Bait Lone Concern for Red River Cat Anglers

Nick Simonson

By Nick Simonson

Winterkill woes impacted dozens of sport fisheries across the upper Midwest, but the effects of the harshness of the season also extends to those flows where fish don’t freeze out.  While falling water levels and warming temperatures on the Red River along the Minnesota-North Dakota border are setting an ideal scenario for its catfish – which rebounded well in 2022 following 2021’s stressful drought and low water conditions – the only concern held by catfish guide Brad Durick is the availability of bait for anglers to use at the start of the season.

“Based on how we went in, and the water conditions of this spring, I think the catfish are going to look really good when we get in there,” Durick predicts, adding. “in the Red River, we’re always shooting for that 20-plus pounder, it’s a very attainable goal here.  25 pounds takes it to a whole other level as far as big fish go, but expect anywhere from 34 to about 37 inches for these channel cats.  We had good conditions going into fall, we have great conditions this spring once things warm up and settle down, I would say you are going to have probably your best chance of the year at those 20-plus-pounders, but those 12-to-16 pounders are very common.”

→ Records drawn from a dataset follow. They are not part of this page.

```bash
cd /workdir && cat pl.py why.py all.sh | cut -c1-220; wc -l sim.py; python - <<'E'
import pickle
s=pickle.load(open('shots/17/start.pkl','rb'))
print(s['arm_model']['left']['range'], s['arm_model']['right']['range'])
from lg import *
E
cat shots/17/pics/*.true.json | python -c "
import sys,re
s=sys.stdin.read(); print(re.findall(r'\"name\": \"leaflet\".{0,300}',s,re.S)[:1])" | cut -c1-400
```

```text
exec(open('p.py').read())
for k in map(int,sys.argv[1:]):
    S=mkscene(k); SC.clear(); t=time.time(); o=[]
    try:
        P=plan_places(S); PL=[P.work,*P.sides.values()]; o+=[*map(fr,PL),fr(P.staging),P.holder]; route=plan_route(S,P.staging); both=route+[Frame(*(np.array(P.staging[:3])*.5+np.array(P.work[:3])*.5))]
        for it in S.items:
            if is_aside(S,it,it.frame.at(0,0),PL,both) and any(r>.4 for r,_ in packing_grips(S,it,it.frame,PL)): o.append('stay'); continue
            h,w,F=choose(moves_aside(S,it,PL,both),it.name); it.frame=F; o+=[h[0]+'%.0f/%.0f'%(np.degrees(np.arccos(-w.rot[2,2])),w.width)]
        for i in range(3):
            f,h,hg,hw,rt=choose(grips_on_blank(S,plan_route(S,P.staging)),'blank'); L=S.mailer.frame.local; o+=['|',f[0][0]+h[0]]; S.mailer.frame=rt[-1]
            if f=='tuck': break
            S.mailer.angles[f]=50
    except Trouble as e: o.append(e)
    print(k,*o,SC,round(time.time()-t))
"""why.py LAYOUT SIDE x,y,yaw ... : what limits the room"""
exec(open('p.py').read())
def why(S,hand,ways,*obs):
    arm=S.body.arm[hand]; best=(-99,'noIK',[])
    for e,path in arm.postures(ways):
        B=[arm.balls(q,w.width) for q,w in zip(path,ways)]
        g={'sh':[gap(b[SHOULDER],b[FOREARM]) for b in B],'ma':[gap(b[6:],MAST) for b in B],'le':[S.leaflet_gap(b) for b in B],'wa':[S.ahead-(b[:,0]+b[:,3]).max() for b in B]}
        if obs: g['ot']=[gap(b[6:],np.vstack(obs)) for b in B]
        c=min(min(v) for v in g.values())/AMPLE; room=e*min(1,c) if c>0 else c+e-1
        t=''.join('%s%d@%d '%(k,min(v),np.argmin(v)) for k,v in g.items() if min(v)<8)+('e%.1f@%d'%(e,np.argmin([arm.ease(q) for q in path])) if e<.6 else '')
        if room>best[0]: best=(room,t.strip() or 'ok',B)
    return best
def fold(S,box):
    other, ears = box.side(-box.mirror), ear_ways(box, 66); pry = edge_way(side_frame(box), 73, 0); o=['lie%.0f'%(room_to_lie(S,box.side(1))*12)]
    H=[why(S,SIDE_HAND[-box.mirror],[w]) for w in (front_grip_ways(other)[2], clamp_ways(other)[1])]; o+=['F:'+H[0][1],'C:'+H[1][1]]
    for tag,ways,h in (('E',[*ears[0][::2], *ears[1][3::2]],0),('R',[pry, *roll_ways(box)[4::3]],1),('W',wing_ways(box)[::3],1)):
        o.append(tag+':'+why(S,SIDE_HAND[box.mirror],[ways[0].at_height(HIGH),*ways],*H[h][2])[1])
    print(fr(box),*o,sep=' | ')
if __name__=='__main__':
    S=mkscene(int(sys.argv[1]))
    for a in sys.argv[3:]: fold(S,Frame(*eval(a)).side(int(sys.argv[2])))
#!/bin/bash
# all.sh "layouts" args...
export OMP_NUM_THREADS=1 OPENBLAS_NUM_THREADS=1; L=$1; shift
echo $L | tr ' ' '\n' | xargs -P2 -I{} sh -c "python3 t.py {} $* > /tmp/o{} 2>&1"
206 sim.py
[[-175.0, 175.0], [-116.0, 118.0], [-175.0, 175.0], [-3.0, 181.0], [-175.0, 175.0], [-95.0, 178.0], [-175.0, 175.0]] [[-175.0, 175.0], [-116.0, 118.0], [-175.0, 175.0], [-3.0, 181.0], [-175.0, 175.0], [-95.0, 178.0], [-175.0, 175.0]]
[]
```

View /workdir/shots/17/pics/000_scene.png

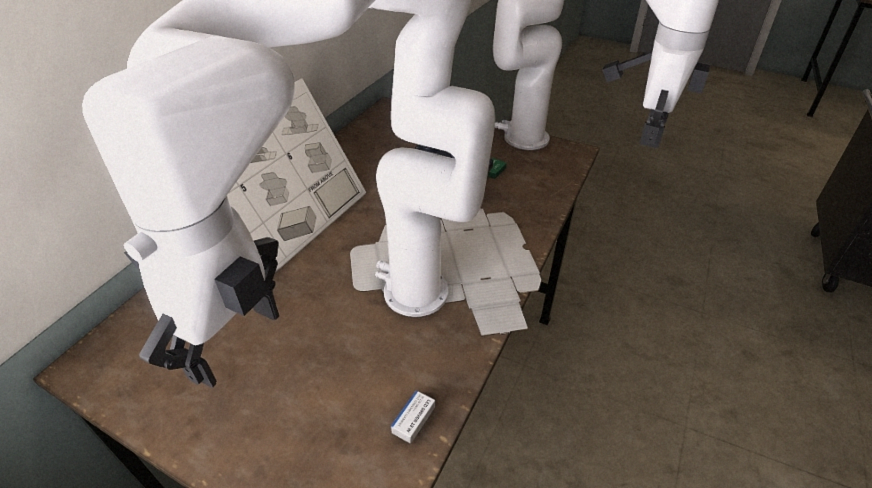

Durick’s season will start around May 20 and he anticipates good angling with the dropping water levels.  Typically, he guides anglers on the Red River from the end of May into October each year, pursuing catfish with a variety of seasonal baits.  This year, finding food for those fish to offer up may be a challenge.

“We’re going to have to get creative and I believe there’s going to be a lot more work going into acquiring bait this year.  Most of the sucker ponds and minnow ponds in the upper Midwest – Minnesota and the Dakotas – took a bad winterkill.  I’ve talked to the supplier of my local bait shop last week, and he just said it looks pretty bleak,” Durick reports.

As a backup, Durick has ordered in frozen prawns to be used as a bait this spring and will likely source frozen sucker from any distributor able to legally provide it.  Additionally, harvesting goldeye from the Red River will help sustain a fishable selection of dead and cut baits that catfish in the flow key in on.  With recent changes in transport regulations to prevent the spread of aquatic nuisance species, Durick advises that anglers will have to switch up their bait-storing tactics as they put together their offerings for the season.

“In the case of goldeyes in the river, find a good current seam or a boil where there’s no current and a few feet and that’s where they are,” Durick advises on catching the oily fish which make an ideal cutbait for cats, “what I do with bait like that, I package what I can use in three or four days and put it in a big cooler, as tight as I can in ice, and make sure it stays encased in that ice. It should stay for three or four days in a Ziploc bag with no water on it,” he instructs.

With ramps on the river cleared and the spring’s higher water receding, anglers in and around the Grand Forks area should see good opportunities in the coming days to catch the Red River’s catfish.  Durick advises caution those first few trips on the river, suggesting anglers go slowly and utilize their sonar to not only identify obstructions but to find good areas to fish once the water levels drop to more manageable stages.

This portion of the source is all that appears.